Blue-Skinned Gods by S. J. Sindu (A novel about a Tamil boy born with blue skin attempting to be the 10th human incarnation of the Hindu God Vishnu. Complicated and profound.)
God of Mercy by Okezie Nwoka (A novel reimagining the nature of tradition and cultural heritage and establishing a folklore of the uncolonized. Plus, demons.)
Chouette by Claire Oshetsky (A woman gives birth to an owl. Sort of. It’s weird as hell but really good. Reminds me of Bunny)
Sex Cult Nun by Faith Jones (An absolutely insane memoir about a woman growing up in and breaking free from the Children of God cult)
Noor by Nnedi Okorafor (Sci-fi Afrofuturistic novel about biotech, destiny and humanity set in a near-future Nigeria)
Murder Book by Hilary Fitzgerald Campbell (A graphic novel memoir about true crime and why we’re all so obsessed with it. If I say “stay sexy” and you automatically respond “don’t get murdered” then you will love this book.)
You Feel it Just Below the Ribs by Jeffrey Cranor and Janina Matthewson (A dystopian novel about family, memory and grief set in the Within the Wires podcast universe)
These Silent Woods by Kimi Cunningham Grant (A darkly atmospheric and poignant novel of survival, sacrifice, and how far a father will go when faced with losing it all.)
The Collective by Alison Gaylin (a psychological thriller about revenge and justice)

PS. Did you know that some books have strange magic embedded into them and Sistersong is one of them? (Download the google app and then look at your book covers with google lens. There are more than you think, including last year’s Fantastic Strangelings pick, The Bone Shard Daughter.)

My thoughts on Sistersong are in the comments. Happy reading! ~Jenny

13 thoughts on “Hello, strangelings!

Read comments below or add one.

  1. This book was filled with complicated people and flawed motivations and such a strange combination of historical fiction, magic and fairy tale and honestly, I’m really interested in seeing if you guys liked it as much as I did because I suspect it could be a bit polarizing.

    Here are my thoughts:

    I’m sure I didn’t entirely understand all of the historical references because it wasn’t until I was almost done that I realized that these people were actually real. Like, there really was a priest named Gilgas who wrote terrible things about King Constantine (Keyne) who Gilgas referred to as “a tyrant whelp of the filthy lioness of Dumnonia”. And I suspect that Myrdhin/Mori was supposed to be Merlin since there are Arthurian legends blended into the old stories of that time, and then it was further blended with the murder ballad of the Twa Sisters which has been retold over so many centuries that it now has a million different stories depending on who is telling it. This story was the first time I’d ever heard it but I’ve gone to research it and there are so many iterations…much like fairy tales and myths.

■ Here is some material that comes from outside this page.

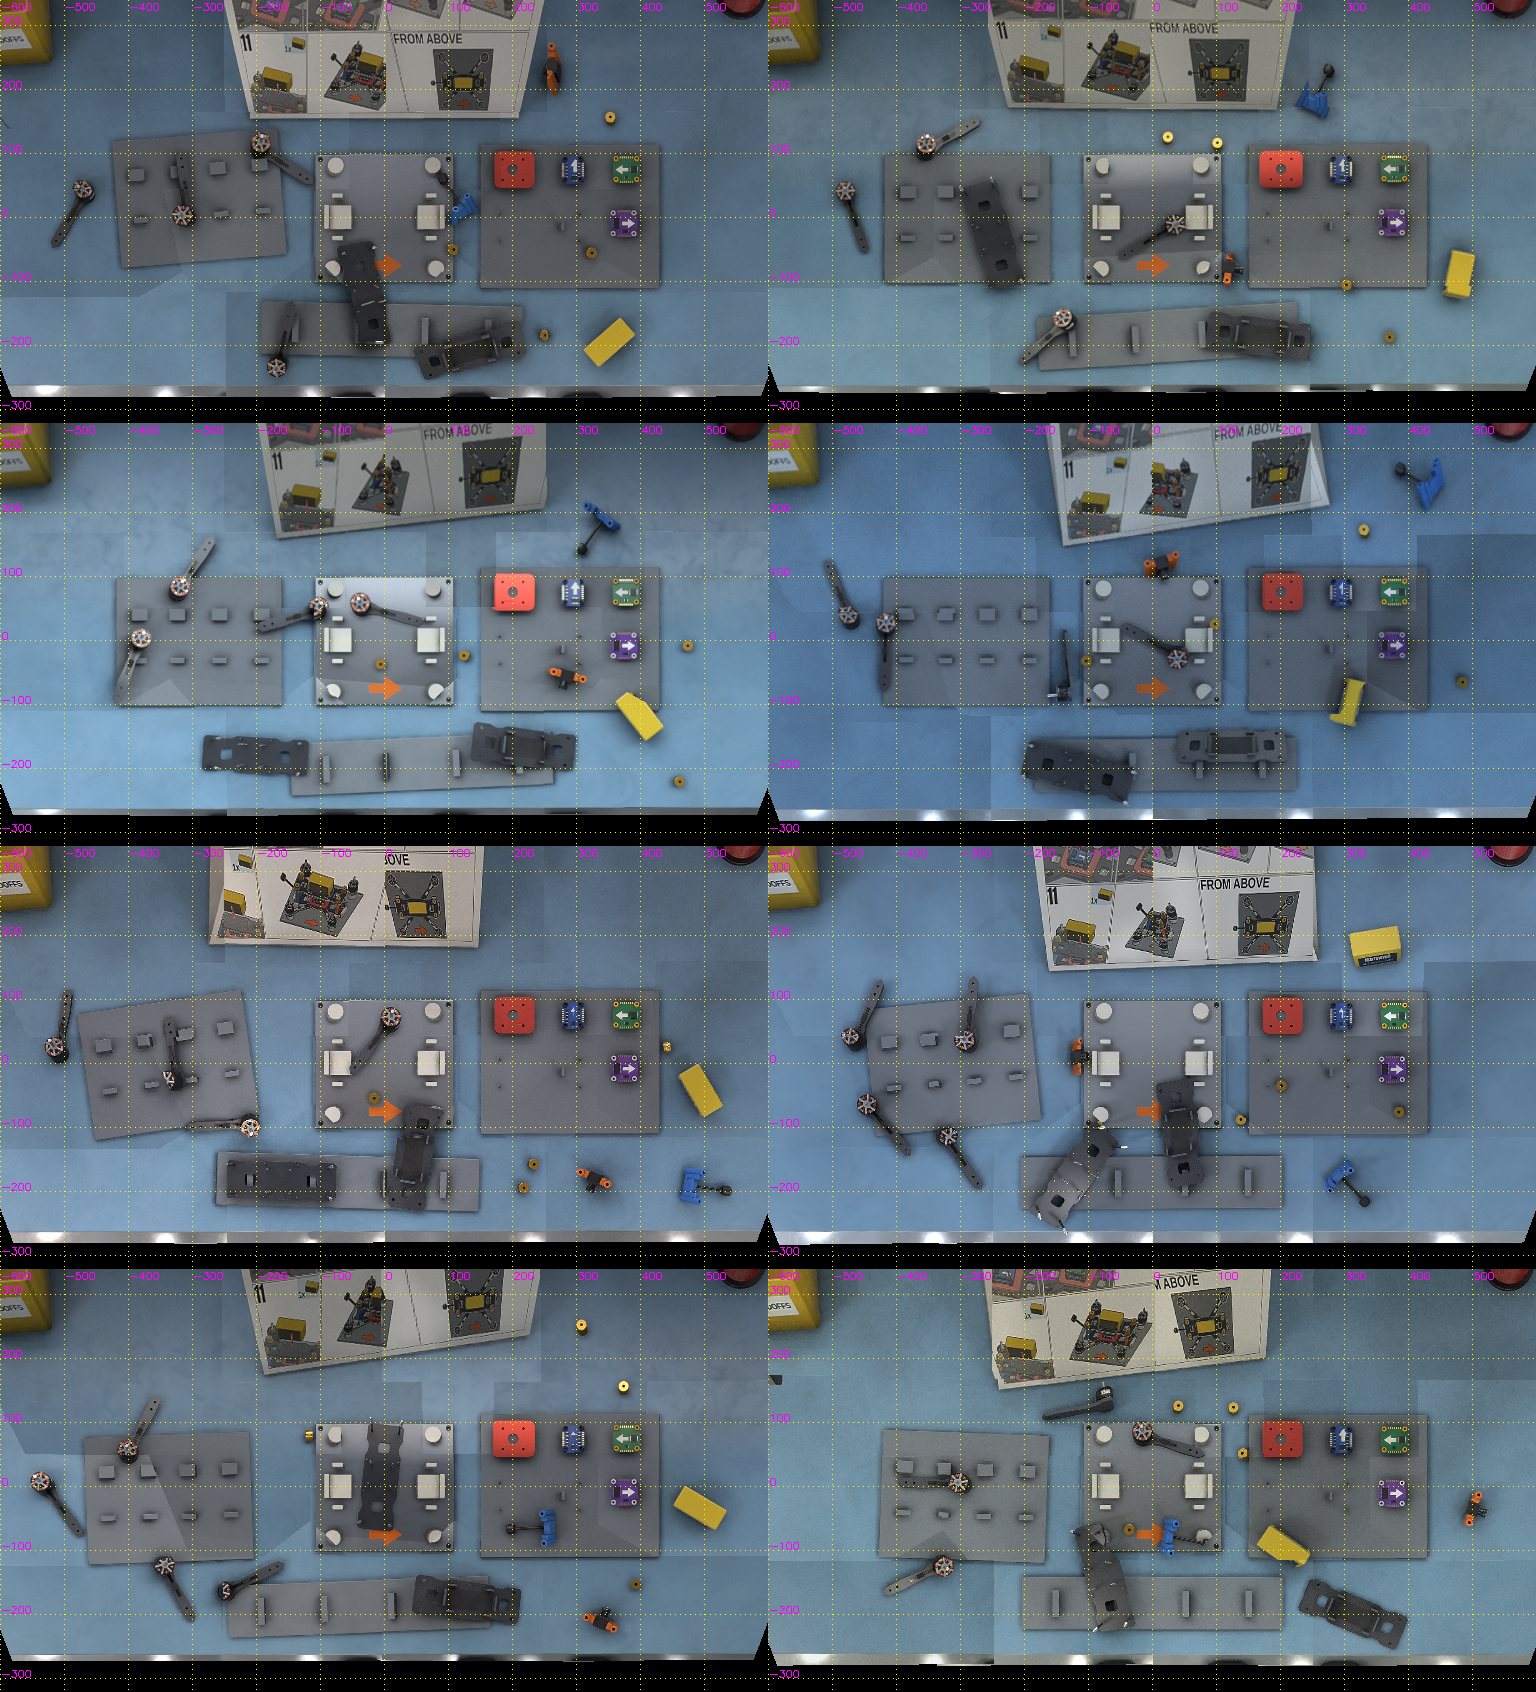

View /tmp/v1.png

    I think that’s the thing that stuck to me most…the idea of storytelling. The fact that the story is told in first person by each of the siblings, the fact that each of them has a different way of looking at what happened and how each of their motivations and flaws and gifts affected their stories, including the way they shaped their own lives for better or for worse.

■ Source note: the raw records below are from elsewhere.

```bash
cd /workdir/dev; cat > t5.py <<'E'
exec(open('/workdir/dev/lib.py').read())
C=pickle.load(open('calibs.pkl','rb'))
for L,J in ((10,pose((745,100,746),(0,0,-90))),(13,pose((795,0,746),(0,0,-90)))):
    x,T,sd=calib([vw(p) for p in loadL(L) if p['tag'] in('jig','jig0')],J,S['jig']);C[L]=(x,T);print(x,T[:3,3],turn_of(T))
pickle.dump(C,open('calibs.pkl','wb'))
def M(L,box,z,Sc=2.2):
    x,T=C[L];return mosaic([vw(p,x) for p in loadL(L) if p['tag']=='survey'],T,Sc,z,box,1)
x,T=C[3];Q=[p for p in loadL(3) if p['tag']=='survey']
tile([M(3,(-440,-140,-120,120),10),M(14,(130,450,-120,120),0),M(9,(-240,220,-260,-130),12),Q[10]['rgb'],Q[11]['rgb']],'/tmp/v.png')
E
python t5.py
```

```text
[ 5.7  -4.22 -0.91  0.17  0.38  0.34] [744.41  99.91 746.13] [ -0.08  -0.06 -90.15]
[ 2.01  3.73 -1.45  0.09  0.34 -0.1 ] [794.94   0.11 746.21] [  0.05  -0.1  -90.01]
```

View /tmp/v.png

    I loved the world-building here…the patterns of magic in the air, the ghost fence of worthy skulls of enemies keeping the boundaries safe.

    One thing that I didn’t like so much the first time I read the book is that I wanted to know more about the stories of Gilgas and Mori and Cedric and Os and the King and Queen, but I think that comes with the territory of only hearing from three perspectives and the danger of not listening to others more closely, so in a way the lack of their story shaped the story that we’re told.

    I really wanted to learn more about Gilgas. He’s a terrible person but so fantastically complicated. Blessed with magic but choosing Christianity. Using magic to dispel belief in magic in a both hypocritical but also vaguely noble (in his mind, at least) way was such a strange choice for me.

    I loved the idea of emotions showing up as physical magic. Like Sinne wearing her pain and anger as wildfire, which made her hard to save. And Riva wearing her pain and anger as force that could push people away, which contributed to Sinne’s death as well.

    Speaking of which, was that murder? Because I don’t think so. It wasn’t on purpose and clearly neither girl knew it was going to happen, but we so quickly jump to “it must be someone’s fault”. I think this is particularly clear when the mob who wants to execute Riva at Gilgas’ command immediately jumps to wanting to kill Gilgas after they realized he’s using magic and lying about it. The only time that everyone actually slowed down and stopped being murderous mobs was when the ghost of Sinne convinced them to stop for a second.
    WHAT THE FUCK WITH MAKING SOMEONE INTO A HARP THO? Like, I realize that’s a very dark fairy tale sort of thing and that’s what happens in the Twa Sisters Murder Ballad but like, that seems like a pretty good analogy for letting someone go after they die rather than…you know…making their hair into harp strings? Of course, the whole book goes back to the retelling of stories (of ancient Europe, of King Arthur, of fairy tales and ballads and I guess eventually you’re going to get some iterations where people are turned into musical instruments? Weird as hell, but definitely an image that stuck with me.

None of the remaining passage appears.